2. The plug with temperature detection function according to claim 1, characterized in that: The heat-conducting component encloses the neutral wire of the conductor.
3. The plug with temperature detection function according to claim 1, characterized in that: The pin bracket is provided with two limiting blocks, which are respectively located on both sides of the temperature sensor and have a gap with the temperature sensor. The inner sides of the ends of the two limiting blocks are provided with protrusions, and the protrusions are arranged opposite to the temperature sensor with a gap between them.
4. The plug with temperature detection function according to claim 3, characterized in that: The heat-conducting component encloses the two limiting blocks and the corresponding protrusions.
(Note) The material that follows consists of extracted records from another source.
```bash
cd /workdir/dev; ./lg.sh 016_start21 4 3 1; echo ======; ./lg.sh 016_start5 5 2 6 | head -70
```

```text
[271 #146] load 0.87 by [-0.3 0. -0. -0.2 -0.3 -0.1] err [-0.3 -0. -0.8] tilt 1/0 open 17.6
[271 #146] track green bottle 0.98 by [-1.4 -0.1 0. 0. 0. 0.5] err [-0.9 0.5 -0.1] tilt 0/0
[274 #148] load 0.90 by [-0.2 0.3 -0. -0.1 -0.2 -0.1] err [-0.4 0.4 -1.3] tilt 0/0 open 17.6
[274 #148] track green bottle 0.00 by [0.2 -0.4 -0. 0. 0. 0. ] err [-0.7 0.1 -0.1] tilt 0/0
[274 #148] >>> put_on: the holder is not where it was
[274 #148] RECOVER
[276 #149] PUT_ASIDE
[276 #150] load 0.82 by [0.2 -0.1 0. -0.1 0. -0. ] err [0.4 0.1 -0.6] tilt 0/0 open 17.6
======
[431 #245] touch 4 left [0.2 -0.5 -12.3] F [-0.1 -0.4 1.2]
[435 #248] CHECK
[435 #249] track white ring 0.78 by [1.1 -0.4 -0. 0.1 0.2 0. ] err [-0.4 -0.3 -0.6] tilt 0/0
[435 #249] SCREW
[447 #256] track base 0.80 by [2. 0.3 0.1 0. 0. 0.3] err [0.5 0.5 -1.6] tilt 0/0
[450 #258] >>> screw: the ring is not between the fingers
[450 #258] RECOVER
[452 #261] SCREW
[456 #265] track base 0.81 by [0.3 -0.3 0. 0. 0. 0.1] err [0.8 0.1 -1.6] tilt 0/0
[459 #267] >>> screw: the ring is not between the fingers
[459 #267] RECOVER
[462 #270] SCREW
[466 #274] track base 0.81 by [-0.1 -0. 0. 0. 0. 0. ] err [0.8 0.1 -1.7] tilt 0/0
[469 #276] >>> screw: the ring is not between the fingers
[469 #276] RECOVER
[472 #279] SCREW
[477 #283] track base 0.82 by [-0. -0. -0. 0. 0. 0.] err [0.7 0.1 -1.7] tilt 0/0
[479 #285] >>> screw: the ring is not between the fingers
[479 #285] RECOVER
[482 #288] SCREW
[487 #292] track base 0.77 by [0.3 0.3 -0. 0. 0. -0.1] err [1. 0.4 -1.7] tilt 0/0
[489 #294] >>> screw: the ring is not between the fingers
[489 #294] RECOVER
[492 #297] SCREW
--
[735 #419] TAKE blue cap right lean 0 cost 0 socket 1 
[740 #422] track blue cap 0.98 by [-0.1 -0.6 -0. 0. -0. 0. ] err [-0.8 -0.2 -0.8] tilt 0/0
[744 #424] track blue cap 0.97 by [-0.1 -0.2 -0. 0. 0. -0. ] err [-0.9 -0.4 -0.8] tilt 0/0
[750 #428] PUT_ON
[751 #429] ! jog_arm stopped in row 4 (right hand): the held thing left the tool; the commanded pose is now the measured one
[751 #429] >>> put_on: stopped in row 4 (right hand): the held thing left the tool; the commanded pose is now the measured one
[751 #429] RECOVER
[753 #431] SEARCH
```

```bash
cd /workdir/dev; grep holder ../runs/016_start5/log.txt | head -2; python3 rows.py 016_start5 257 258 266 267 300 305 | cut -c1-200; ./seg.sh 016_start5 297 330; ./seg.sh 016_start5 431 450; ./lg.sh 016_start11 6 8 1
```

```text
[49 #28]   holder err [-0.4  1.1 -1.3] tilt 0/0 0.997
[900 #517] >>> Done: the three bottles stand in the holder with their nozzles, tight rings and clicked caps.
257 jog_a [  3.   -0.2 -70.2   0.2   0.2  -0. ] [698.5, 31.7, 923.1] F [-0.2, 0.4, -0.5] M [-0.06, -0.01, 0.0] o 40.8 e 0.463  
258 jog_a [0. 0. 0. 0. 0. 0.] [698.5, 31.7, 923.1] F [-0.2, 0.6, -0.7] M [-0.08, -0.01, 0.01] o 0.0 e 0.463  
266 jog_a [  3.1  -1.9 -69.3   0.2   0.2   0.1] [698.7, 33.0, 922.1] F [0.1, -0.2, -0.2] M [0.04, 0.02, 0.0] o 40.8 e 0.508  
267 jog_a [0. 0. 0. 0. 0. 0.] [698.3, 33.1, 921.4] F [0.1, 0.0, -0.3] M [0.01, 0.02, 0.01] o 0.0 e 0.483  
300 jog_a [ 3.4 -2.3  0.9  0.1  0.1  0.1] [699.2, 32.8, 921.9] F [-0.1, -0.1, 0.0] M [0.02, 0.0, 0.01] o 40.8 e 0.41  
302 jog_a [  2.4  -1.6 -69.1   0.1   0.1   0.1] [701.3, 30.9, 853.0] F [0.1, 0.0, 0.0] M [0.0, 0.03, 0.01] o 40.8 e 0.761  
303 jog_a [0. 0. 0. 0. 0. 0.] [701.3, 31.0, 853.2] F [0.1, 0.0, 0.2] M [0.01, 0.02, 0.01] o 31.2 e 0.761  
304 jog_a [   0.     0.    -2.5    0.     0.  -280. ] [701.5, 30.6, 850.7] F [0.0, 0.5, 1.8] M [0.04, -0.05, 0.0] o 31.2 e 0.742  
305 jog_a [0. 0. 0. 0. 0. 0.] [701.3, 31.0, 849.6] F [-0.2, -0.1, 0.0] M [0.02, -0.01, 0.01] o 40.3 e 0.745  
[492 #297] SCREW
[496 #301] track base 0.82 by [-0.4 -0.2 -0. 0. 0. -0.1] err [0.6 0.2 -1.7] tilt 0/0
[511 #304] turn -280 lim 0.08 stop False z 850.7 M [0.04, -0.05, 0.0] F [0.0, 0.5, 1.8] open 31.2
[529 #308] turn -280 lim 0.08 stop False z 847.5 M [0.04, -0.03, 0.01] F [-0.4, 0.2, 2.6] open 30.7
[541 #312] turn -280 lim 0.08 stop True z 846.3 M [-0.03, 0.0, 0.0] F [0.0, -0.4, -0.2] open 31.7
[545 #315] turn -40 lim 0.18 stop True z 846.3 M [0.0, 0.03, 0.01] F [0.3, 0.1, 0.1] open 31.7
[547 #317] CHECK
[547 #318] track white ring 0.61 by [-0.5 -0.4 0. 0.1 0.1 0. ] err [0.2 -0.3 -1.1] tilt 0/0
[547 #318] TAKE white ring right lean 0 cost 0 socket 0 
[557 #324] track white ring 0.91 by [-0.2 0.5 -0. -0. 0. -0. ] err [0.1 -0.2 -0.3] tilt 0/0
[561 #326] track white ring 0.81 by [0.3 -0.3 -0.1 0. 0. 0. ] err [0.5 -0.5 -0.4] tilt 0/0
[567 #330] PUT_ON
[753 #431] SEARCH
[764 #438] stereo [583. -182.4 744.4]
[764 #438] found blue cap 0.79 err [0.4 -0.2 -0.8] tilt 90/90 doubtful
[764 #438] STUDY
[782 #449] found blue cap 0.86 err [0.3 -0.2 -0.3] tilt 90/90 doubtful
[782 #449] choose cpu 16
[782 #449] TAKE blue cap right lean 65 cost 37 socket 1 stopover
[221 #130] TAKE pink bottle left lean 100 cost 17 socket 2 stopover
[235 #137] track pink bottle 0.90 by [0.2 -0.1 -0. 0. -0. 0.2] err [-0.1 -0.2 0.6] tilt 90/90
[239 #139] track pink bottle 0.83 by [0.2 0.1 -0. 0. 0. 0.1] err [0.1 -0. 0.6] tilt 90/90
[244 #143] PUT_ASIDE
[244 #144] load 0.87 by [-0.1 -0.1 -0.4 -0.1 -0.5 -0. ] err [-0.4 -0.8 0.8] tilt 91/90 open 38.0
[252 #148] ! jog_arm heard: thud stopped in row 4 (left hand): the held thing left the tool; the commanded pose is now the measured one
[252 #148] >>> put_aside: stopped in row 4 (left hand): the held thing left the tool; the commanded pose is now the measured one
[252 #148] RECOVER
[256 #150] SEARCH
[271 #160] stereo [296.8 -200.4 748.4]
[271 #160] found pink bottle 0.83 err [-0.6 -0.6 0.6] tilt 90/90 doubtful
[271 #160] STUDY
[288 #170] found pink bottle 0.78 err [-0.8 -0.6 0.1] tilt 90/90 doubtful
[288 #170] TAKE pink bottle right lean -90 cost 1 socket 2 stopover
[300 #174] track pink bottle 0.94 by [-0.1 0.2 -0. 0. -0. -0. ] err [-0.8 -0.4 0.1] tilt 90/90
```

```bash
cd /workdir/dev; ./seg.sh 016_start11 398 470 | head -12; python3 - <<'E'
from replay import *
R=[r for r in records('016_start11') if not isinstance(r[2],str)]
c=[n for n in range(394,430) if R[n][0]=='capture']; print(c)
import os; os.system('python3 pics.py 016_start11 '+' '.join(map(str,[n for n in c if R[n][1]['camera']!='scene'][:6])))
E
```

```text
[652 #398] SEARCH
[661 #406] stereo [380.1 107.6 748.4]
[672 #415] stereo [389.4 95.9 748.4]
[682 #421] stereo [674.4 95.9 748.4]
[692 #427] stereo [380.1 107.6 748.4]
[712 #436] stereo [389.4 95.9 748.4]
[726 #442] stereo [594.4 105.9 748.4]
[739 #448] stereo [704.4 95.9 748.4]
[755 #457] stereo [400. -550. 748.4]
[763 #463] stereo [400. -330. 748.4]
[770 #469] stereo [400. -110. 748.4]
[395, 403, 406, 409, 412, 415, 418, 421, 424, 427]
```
5. The plug with temperature detection function according to claim 4, characterized in that: The thermally conductive component is thermally conductive silicone, which is integrally molded onto the pin bracket.
6. The plug with temperature detection function according to claim 1, characterized in that: The depth of the containment chamber is less than the length of the temperature sensor.
7. The plug with temperature detection function according to claim 1, characterized in that: The conductor contains a signal line, one end of which is electrically connected to the temperature sensor, and the other end of which is electrically connected to the terminal device.
8. The plug with temperature detection function according to claim 1, characterized in that: The insulating shell is filled with TPE components.
9. The plug with temperature detection function according to claim 1, characterized in that: It also includes a temperature probe, which is disposed on the insulating housing and has its head protruding from the insulating housing.
10. The plug with temperature detection function according to claim 1, characterized in that: The insulating housing includes an inner shell and an outer shell that surrounds the inner shell. The inner shell includes an inner housing and an inner cover that is detachably connected to the inner housing.